Yes, but that seems to me to still be under the umbrella of "biology". I think if you mention in your question that you are referring to psychosomatic illness then you will get very different responses. The question as you stated it lacks context and sounds like you are looking for a supernatural answer.
I'm not sure. Some people I know, mainly older, people seem to have the attitude that doctors are some kind of demi gods whose word is absolute. But maybe this woman was a corporate drone. I think it's pretty obvious that there are psychological elements in a lot of chronic illnesses, as well as a purely physical side. On the other hand, I'm not at all sure about claims that are made by some that they've healed themselves of incurable conditions purely by the power of mind - positive thinking, refusal to accept defeat etc. But if you are ill but can still remain cheerful it probably does go some way towards mitigating the symptoms.

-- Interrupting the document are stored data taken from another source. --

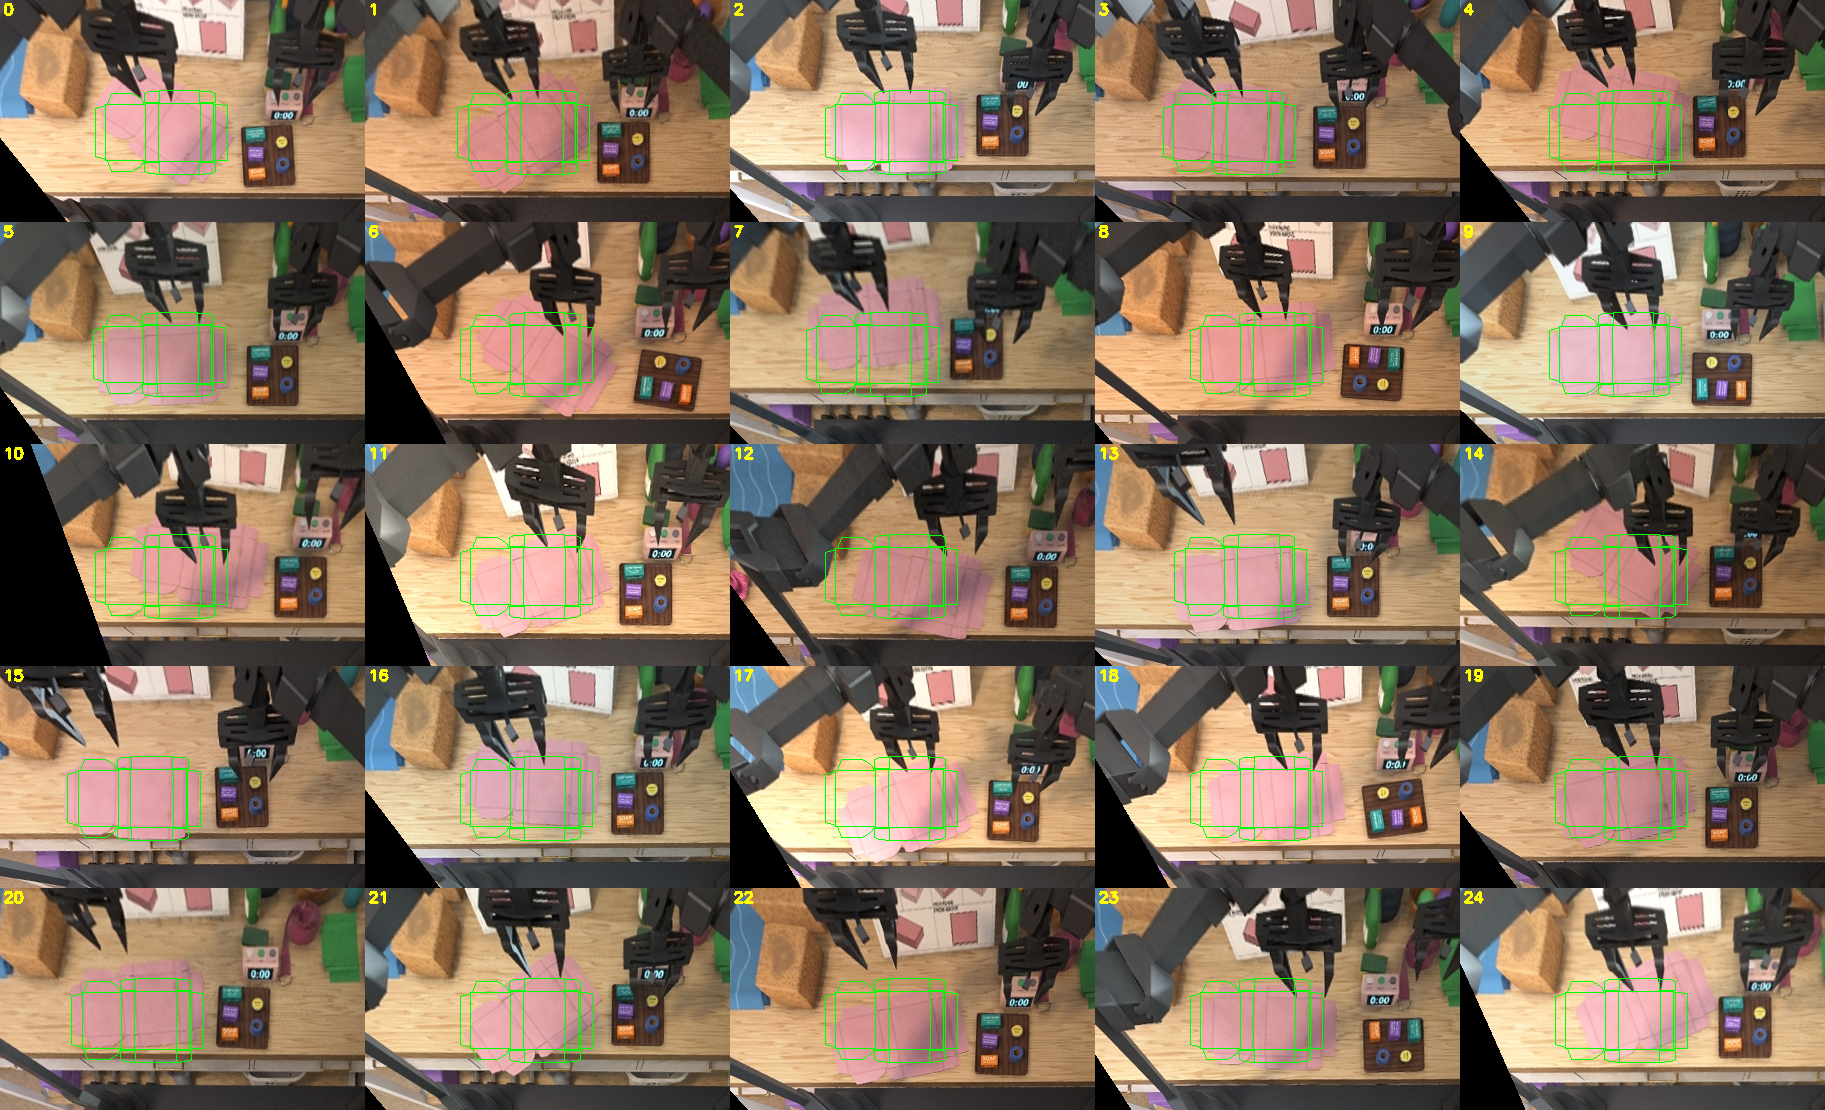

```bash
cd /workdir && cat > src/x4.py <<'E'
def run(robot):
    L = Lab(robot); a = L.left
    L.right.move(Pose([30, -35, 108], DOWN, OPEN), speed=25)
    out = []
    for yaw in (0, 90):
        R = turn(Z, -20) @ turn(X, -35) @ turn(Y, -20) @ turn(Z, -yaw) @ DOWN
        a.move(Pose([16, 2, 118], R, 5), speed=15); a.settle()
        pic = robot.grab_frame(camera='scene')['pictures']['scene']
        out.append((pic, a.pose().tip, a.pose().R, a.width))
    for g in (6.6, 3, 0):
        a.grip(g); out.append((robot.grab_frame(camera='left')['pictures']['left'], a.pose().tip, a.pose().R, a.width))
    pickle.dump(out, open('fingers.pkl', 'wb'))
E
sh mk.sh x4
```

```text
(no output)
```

Years ago I came to realise that official medical advice was not always 100% correct but general practitioners have to act within certain dogmatic guidelines or they can be investigated.I was also thinking the the woman night have been a corporate drone.
i do indeed believe there are significant emotional and social factors. that stress has a serious negative effect of physical health as well as mental, and that even death can and sometimes does result from it. i don't believe these factors are a matter of the infuence of non-physical beings or anything like that, though cultural factors which create stress may often result from what people choose to believe about them.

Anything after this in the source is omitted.